The largest work of art in the Los Angeles area by a woman might just be a museum.
The Norton Simon Museum in Pasadena is covered almost entirely in 115,000 handcrafted architectural tiles created by ceramicist Edith Heath in 1969. Those tiles, affixed to the facade of a curvilinear building designed by architects Thornton Ladd and John Kelsey, have recently been cleaned and refurbished as part of a $15-million renovation designed to reintroduce the underappreciated museum to the public by making its exterior match the quality and beauty of the rare art inside.
The Heath tile is one of Norton Simon's "superpowers," said project architect Liz MacLean, a principal at the firm Architectural Resources Group, which specializes in historic preservation. "I think people drive by this museum all the time and have no idea that it's clad with Edith Heath tile."

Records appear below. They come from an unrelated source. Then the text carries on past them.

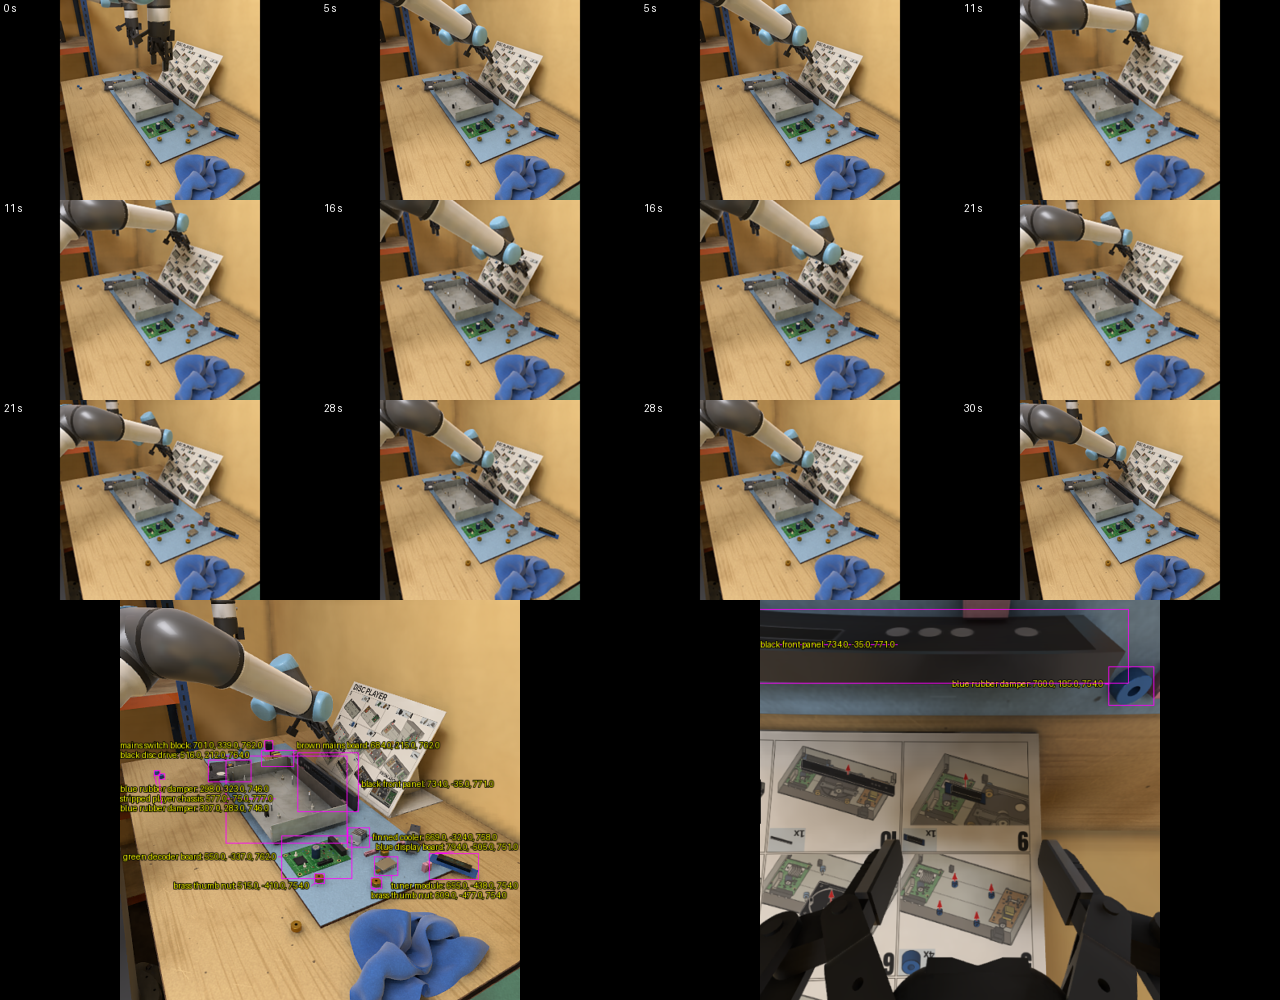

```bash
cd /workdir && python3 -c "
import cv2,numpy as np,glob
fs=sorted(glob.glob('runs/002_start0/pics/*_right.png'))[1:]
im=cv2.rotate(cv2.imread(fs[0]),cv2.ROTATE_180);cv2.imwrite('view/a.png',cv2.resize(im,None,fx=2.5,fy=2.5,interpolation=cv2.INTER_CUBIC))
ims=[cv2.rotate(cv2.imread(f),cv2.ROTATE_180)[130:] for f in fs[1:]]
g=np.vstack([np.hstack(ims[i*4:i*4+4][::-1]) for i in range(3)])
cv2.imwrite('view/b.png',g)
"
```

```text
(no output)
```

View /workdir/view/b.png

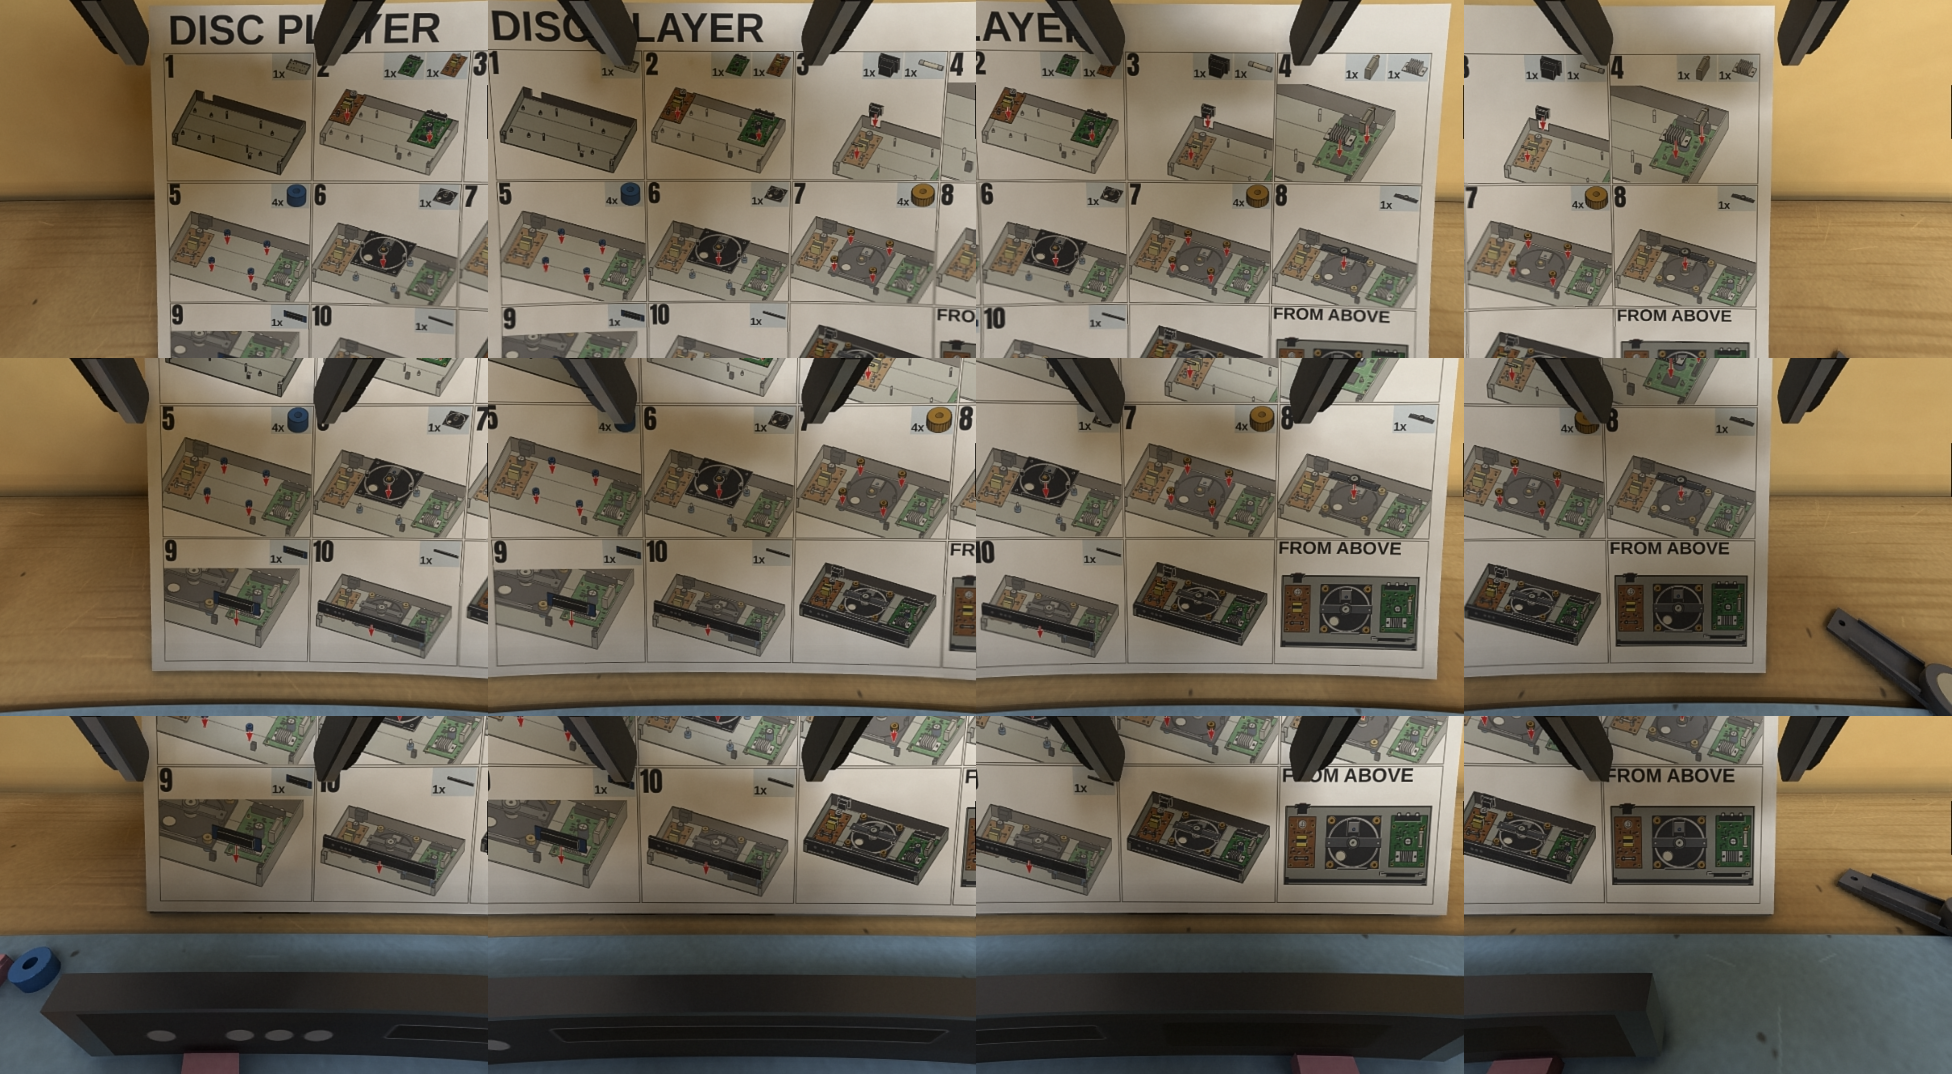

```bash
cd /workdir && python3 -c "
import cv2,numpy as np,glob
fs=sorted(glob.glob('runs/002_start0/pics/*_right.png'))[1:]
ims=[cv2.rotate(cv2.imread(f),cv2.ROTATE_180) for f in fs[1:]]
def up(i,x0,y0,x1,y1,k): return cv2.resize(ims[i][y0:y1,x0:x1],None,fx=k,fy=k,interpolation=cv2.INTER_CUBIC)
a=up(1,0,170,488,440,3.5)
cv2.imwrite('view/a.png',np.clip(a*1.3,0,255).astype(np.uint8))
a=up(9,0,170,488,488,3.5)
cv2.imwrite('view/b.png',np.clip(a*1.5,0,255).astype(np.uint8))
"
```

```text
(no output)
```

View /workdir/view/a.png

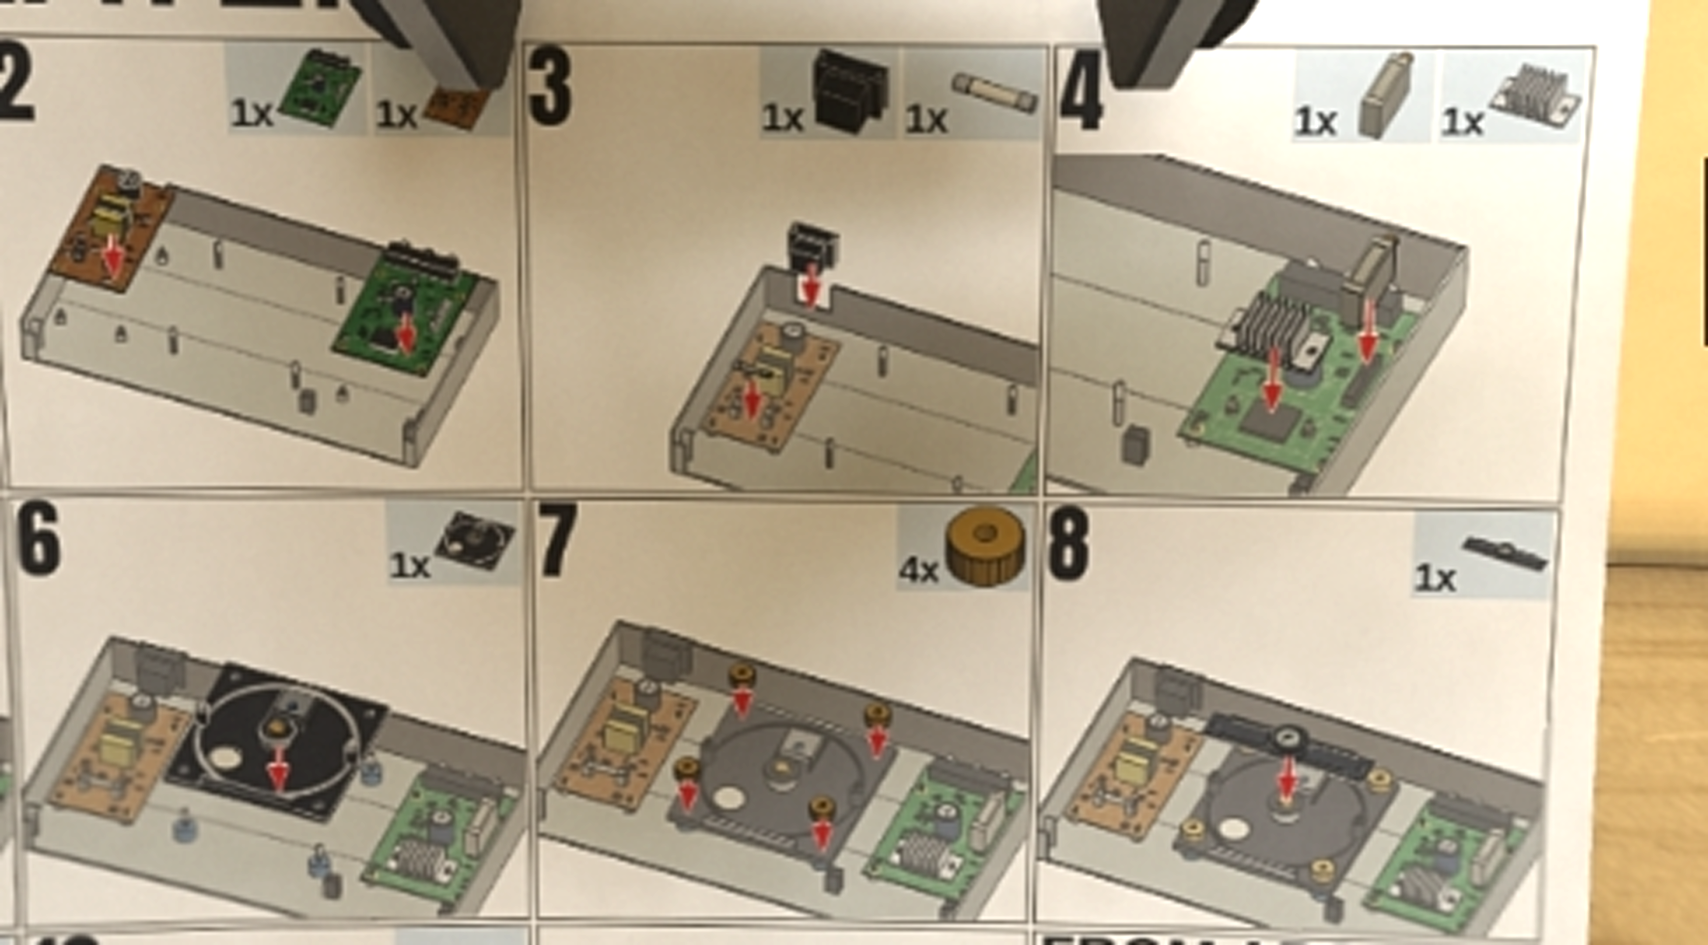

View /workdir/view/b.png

It's not just the tile made by a groundbreaking ceramicist and innovator of mid-century modern tableware that people often drive by without recognizing — it's the museum itself, said Norton Simon vice president of external affairs Leslie Denk.
The 85,000-square-foot museum housing a private collection of 12,000 objects including work by Rembrandt, Degas, Picasso, Fragonard, Goya and Vuillard — and its 79,000-square-foot sculpture garden, dotted with work by Jacques Lipchitz, Henry Moore and Robert Morris, are situated on a steeply graded wedge of land girded by bustling Colorado Boulevard, and the traffic-snarled 134 Freeway, near where it meets the 210.